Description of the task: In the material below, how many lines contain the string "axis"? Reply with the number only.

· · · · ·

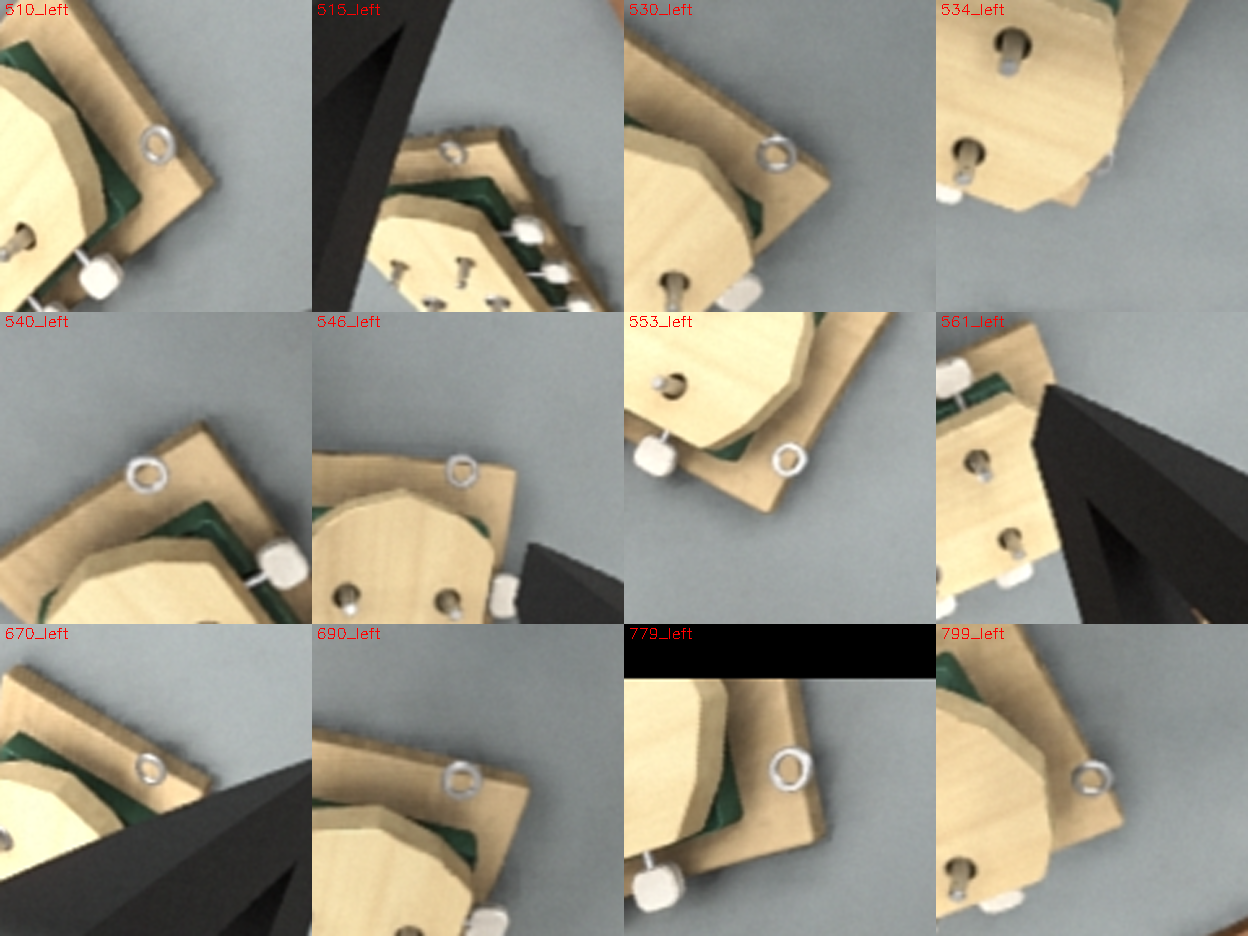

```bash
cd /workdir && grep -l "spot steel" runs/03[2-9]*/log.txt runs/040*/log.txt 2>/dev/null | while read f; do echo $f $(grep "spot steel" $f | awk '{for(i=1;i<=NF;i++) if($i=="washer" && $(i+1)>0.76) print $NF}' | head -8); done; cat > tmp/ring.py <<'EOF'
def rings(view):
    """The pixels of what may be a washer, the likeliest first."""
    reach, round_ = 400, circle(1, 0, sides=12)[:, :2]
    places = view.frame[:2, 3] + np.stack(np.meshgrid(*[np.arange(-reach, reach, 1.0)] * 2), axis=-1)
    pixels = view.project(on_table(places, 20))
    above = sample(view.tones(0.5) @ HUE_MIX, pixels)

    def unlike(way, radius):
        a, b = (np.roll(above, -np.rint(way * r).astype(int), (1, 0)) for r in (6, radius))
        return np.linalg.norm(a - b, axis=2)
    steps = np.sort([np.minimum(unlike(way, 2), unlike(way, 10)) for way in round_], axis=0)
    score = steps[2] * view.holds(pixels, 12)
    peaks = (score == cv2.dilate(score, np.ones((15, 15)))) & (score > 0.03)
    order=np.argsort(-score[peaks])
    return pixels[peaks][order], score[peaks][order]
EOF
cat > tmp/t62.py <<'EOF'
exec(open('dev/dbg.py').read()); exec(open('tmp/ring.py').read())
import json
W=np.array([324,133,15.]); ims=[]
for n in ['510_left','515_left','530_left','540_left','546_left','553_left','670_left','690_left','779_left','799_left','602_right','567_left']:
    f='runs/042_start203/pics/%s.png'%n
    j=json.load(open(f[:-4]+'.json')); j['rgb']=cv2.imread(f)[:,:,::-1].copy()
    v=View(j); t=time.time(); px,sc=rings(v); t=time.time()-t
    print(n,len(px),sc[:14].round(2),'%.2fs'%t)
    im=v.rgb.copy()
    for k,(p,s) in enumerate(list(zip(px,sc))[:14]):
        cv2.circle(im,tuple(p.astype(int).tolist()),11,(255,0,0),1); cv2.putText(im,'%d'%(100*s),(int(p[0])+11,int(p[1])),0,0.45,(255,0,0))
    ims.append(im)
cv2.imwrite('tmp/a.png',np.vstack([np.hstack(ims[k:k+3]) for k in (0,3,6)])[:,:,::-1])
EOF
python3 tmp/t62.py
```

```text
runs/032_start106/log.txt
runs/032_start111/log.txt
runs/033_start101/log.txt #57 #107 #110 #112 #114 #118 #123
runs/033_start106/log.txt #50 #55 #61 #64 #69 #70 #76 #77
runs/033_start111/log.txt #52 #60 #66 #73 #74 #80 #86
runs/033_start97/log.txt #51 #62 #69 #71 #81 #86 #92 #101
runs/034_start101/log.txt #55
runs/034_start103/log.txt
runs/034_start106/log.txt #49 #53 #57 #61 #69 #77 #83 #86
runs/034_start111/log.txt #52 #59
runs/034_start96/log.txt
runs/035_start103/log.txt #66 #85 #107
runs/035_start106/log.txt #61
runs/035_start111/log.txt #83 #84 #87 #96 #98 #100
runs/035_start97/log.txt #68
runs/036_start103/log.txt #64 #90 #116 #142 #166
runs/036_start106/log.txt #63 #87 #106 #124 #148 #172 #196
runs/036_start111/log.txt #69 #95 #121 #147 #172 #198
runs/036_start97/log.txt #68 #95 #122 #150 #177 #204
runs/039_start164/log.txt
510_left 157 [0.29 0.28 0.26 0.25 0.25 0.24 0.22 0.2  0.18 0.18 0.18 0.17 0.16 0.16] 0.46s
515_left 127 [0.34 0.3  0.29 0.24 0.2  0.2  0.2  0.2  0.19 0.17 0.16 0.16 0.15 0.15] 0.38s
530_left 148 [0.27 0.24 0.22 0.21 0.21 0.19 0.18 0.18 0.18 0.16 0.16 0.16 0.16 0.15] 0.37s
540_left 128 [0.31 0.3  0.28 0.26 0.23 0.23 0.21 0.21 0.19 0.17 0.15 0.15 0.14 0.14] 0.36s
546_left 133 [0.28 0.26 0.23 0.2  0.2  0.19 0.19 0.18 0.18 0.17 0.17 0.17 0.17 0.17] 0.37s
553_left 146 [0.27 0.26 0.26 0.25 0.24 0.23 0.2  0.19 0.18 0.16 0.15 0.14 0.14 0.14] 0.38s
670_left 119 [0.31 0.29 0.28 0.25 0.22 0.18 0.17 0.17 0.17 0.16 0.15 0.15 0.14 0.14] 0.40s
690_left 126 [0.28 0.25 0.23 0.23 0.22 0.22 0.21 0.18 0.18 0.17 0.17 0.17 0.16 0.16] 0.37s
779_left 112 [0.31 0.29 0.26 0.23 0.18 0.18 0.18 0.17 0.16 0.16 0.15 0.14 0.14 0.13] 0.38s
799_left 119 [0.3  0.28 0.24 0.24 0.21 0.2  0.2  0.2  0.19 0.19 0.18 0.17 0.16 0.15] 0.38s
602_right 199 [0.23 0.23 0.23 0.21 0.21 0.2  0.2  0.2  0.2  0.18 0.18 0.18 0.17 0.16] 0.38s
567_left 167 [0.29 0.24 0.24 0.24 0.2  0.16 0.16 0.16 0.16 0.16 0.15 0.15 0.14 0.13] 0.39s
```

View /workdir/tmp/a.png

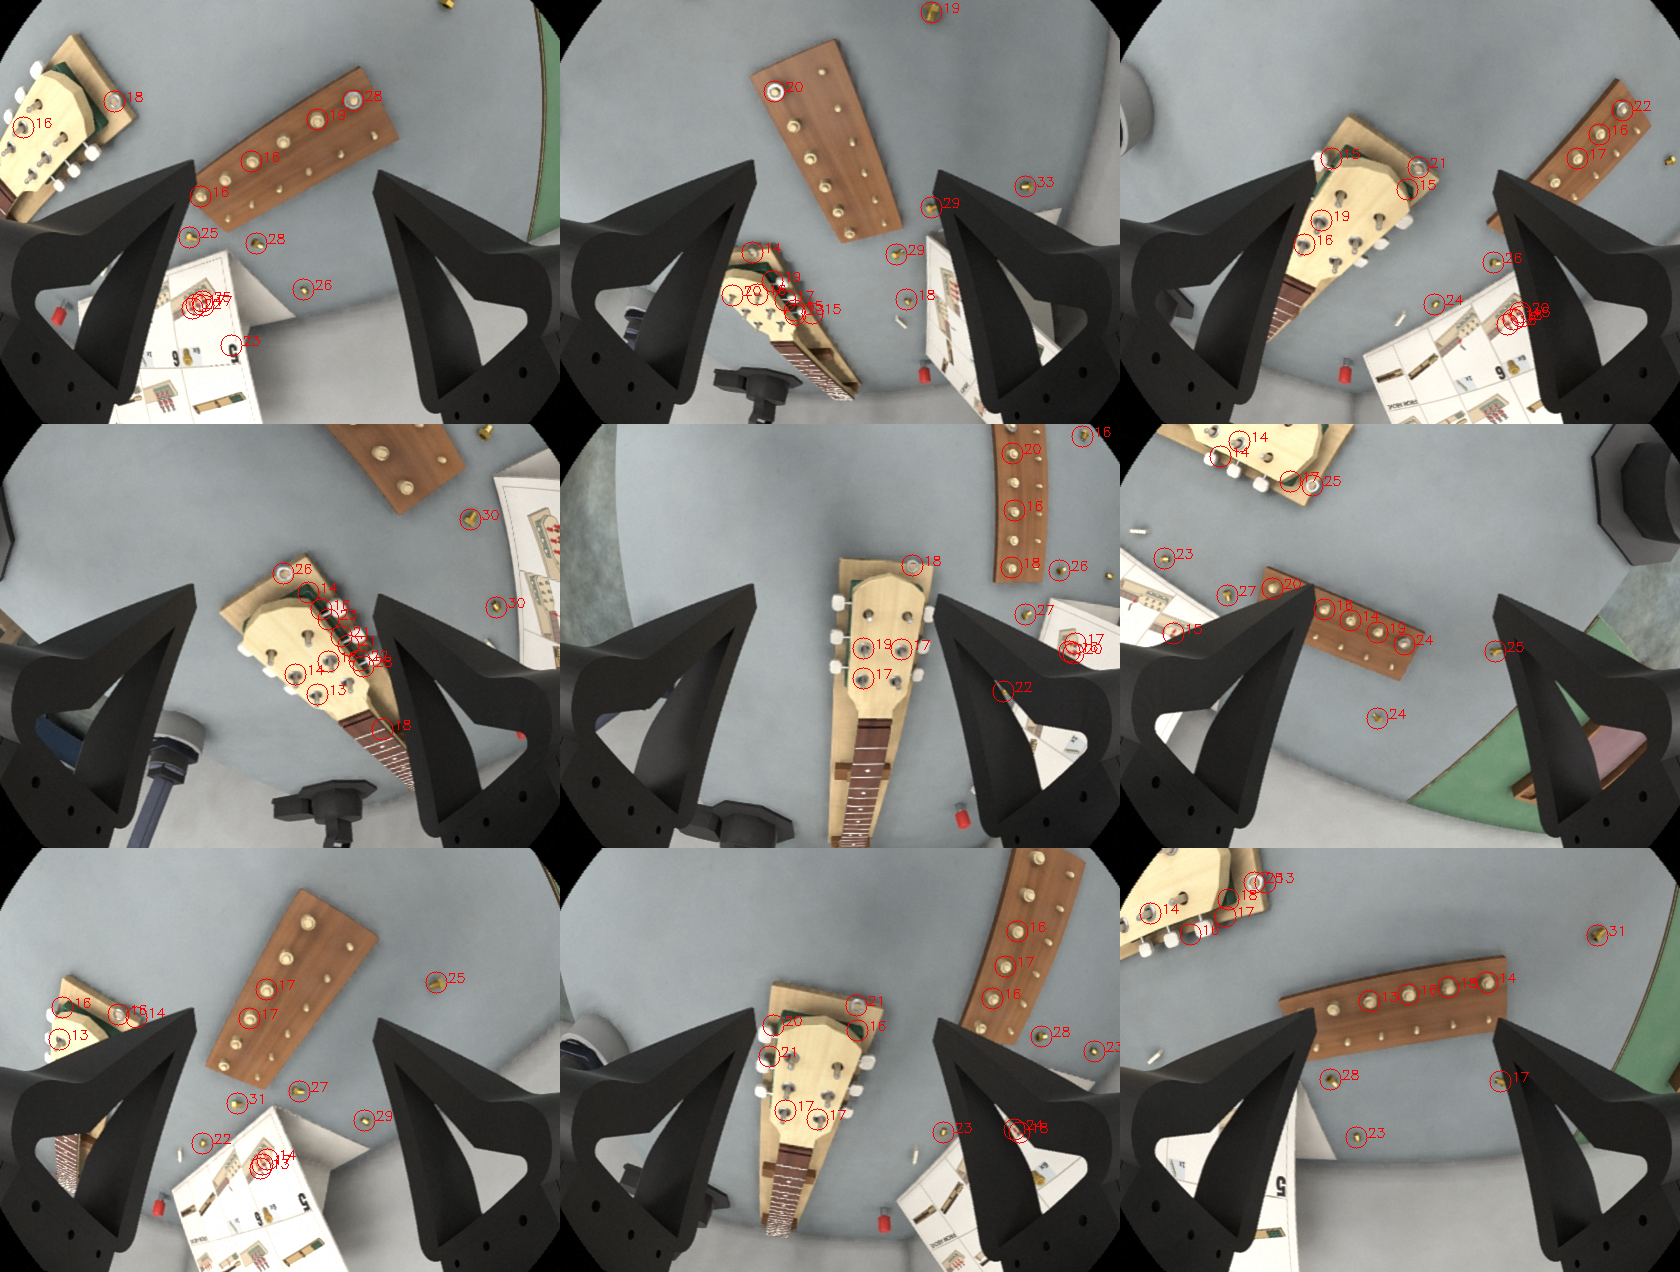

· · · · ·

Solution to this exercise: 3